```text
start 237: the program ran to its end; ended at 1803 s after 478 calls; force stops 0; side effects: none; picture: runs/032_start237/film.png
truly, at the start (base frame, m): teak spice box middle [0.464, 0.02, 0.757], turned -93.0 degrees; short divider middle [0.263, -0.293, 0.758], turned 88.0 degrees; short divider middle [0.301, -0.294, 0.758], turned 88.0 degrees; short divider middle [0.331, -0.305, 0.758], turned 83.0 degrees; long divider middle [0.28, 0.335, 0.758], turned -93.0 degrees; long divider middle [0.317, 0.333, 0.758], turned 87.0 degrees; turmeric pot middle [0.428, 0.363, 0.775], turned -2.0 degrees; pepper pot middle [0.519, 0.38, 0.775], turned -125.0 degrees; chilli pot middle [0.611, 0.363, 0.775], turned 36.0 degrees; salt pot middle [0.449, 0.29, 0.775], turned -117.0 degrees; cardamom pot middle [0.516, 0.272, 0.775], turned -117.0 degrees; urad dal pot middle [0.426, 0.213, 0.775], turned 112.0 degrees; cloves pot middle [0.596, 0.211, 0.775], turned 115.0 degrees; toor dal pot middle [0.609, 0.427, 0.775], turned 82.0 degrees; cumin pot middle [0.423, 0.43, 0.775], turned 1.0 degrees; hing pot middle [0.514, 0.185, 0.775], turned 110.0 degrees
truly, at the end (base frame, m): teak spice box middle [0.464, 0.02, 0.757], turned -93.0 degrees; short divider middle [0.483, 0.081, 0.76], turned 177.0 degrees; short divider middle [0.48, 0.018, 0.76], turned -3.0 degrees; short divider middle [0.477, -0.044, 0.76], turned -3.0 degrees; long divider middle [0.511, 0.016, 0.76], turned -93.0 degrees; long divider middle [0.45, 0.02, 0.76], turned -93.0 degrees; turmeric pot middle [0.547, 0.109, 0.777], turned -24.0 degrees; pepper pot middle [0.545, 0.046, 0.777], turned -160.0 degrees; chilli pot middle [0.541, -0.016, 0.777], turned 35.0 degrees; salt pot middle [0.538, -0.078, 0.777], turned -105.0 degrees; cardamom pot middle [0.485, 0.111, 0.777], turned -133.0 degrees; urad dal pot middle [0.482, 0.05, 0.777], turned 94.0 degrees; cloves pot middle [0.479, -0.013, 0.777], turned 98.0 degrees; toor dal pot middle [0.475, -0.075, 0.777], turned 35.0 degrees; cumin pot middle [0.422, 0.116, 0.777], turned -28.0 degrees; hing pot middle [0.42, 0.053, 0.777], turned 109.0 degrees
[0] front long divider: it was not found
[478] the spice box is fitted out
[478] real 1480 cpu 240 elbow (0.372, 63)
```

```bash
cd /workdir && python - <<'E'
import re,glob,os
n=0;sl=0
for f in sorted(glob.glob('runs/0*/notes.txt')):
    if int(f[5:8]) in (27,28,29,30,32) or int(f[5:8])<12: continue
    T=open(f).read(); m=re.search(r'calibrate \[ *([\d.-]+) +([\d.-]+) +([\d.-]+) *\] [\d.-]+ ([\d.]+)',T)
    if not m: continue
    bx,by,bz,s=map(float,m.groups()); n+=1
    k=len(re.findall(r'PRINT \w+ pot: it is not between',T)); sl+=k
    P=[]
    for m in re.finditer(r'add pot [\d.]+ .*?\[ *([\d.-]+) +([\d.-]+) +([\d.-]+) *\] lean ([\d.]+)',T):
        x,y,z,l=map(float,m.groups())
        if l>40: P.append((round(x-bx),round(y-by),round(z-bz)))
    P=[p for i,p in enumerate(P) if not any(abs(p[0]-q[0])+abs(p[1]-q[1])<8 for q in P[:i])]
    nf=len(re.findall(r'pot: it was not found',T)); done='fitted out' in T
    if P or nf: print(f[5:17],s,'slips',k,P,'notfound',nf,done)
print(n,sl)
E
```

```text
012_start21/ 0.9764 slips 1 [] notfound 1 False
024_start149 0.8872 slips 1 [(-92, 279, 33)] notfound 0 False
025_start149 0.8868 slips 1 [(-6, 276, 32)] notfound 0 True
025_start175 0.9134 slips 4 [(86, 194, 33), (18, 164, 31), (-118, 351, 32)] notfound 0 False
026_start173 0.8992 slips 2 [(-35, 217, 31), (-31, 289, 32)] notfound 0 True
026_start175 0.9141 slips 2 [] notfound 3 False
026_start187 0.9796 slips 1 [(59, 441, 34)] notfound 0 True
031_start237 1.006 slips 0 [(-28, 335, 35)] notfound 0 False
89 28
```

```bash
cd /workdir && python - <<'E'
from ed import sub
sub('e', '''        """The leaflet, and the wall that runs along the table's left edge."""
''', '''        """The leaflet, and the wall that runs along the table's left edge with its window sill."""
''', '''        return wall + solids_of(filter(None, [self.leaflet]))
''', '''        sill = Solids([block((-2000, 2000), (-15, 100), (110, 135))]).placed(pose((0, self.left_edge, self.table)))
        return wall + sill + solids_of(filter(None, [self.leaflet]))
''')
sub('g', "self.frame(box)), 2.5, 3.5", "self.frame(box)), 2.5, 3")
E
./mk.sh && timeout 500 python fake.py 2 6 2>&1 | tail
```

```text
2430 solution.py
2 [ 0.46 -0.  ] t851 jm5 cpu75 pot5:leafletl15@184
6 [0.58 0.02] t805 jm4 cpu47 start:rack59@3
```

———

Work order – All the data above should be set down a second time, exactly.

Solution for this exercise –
```text
start 237: the program ran to its end; ended at 1803 s after 478 calls; force stops 0; side effects: none; picture: runs/032_start237/film.png
truly, at the start (base frame, m): teak spice box middle [0.464, 0.02, 0.757], turned -93.0 degrees; short divider middle [0.263, -0.293, 0.758], turned 88.0 degrees; short divider middle [0.301, -0.294, 0.758], turned 88.0 degrees; short divider middle [0.331, -0.305, 0.758], turned 83.0 degrees; long divider middle [0.28, 0.335, 0.758], turned -93.0 degrees; long divider middle [0.317, 0.333, 0.758], turned 87.0 degrees; turmeric pot middle [0.428, 0.363, 0.775], turned -2.0 degrees; pepper pot middle [0.519, 0.38, 0.775], turned -125.0 degrees; chilli pot middle [0.611, 0.363, 0.775], turned 36.0 degrees; salt pot middle [0.449, 0.29, 0.775], turned -117.0 degrees; cardamom pot middle [0.516, 0.272, 0.775], turned -117.0 degrees; urad dal pot middle [0.426, 0.213, 0.775], turned 112.0 degrees; cloves pot middle [0.596, 0.211, 0.775], turned 115.0 degrees; toor dal pot middle [0.609, 0.427, 0.775], turned 82.0 degrees; cumin pot middle [0.423, 0.43, 0.775], turned 1.0 degrees; hing pot middle [0.514, 0.185, 0.775], turned 110.0 degrees
truly, at the end (base frame, m): teak spice box middle [0.464, 0.02, 0.757], turned -93.0 degrees; short divider middle [0.483, 0.081, 0.76], turned 177.0 degrees; short divider middle [0.48, 0.018, 0.76], turned -3.0 degrees; short divider middle [0.477, -0.044, 0.76], turned -3.0 degrees; long divider middle [0.511, 0.016, 0.76], turned -93.0 degrees; long divider middle [0.45, 0.02, 0.76], turned -93.0 degrees; turmeric pot middle [0.547, 0.109, 0.777], turned -24.0 degrees; pepper pot middle [0.545, 0.046, 0.777], turned -160.0 degrees; chilli pot middle [0.541, -0.016, 0.777], turned 35.0 degrees; salt pot middle [0.538, -0.078, 0.777], turned -105.0 degrees; cardamom pot middle [0.485, 0.111, 0.777], turned -133.0 degrees; urad dal pot middle [0.482, 0.05, 0.777], turned 94.0 degrees; cloves pot middle [0.479, -0.013, 0.777], turned 98.0 degrees; toor dal pot middle [0.475, -0.075, 0.777], turned 35.0 degrees; cumin pot middle [0.422, 0.116, 0.777], turned -28.0 degrees; hing pot middle [0.42, 0.053, 0.777], turned 109.0 degrees
[0] front long divider: it was not found
[478] the spice box is fitted out
[478] real 1480 cpu 240 elbow (0.372, 63)
```

```bash
cd /workdir && python - <<'E'
import re,glob,os
n=0;sl=0
for f in sorted(glob.glob('runs/0*/notes.txt')):
    if int(f[5:8]) in (27,28,29,30,32) or int(f[5:8])<12: continue
    T=open(f).read(); m=re.search(r'calibrate \[ *([\d.-]+) +([\d.-]+) +([\d.-]+) *\] [\d.-]+ ([\d.]+)',T)
    if not m: continue
    bx,by,bz,s=map(float,m.groups()); n+=1
    k=len(re.findall(r'PRINT \w+ pot: it is not between',T)); sl+=k
    P=[]
    for m in re.finditer(r'add pot [\d.]+ .*?\[ *([\d.-]+) +([\d.-]+) +([\d.-]+) *\] lean ([\d.]+)',T):
        x,y,z,l=map(float,m.groups())
        if l>40: P.append((round(x-bx),round(y-by),round(z-bz)))
    P=[p for i,p in enumerate(P) if not any(abs(p[0]-q[0])+abs(p[1]-q[1])<8 for q in P[:i])]
    nf=len(re.findall(r'pot: it was not found',T)); done='fitted out' in T
    if P or nf: print(f[5:17],s,'slips',k,P,'notfound',nf,done)
print(n,sl)
E
```

```text
012_start21/ 0.9764 slips 1 [] notfound 1 False
024_start149 0.8872 slips 1 [(-92, 279, 33)] notfound 0 False
025_start149 0.8868 slips 1 [(-6, 276, 32)] notfound 0 True
025_start175 0.9134 slips 4 [(86, 194, 33), (18, 164, 31), (-118, 351, 32)] notfound 0 False
026_start173 0.8992 slips 2 [(-35, 217, 31), (-31, 289, 32)] notfound 0 True
026_start175 0.9141 slips 2 [] notfound 3 False
026_start187 0.9796 slips 1 [(59, 441, 34)] notfound 0 True
031_start237 1.006 slips 0 [(-28, 335, 35)] notfound 0 False
89 28
```

```bash
cd /workdir && python - <<'E'
from ed import sub
sub('e', '''        """The leaflet, and the wall that runs along the table's left edge."""
''', '''        """The leaflet, and the wall that runs along the table's left edge with its window sill."""
''', '''        return wall + solids_of(filter(None, [self.leaflet]))
''', '''        sill = Solids([block((-2000, 2000), (-15, 100), (110, 135))]).placed(pose((0, self.left_edge, self.table)))
        return wall + sill + solids_of(filter(None, [self.leaflet]))
''')
sub('g', "self.frame(box)), 2.5, 3.5", "self.frame(box)), 2.5, 3")
E
./mk.sh && timeout 500 python fake.py 2 6 2>&1 | tail
```

```text
2430 solution.py
2 [ 0.46 -0.  ] t851 jm5 cpu75 pot5:leafletl15@184
6 [0.58 0.02] t805 jm4 cpu47 start:rack59@3
```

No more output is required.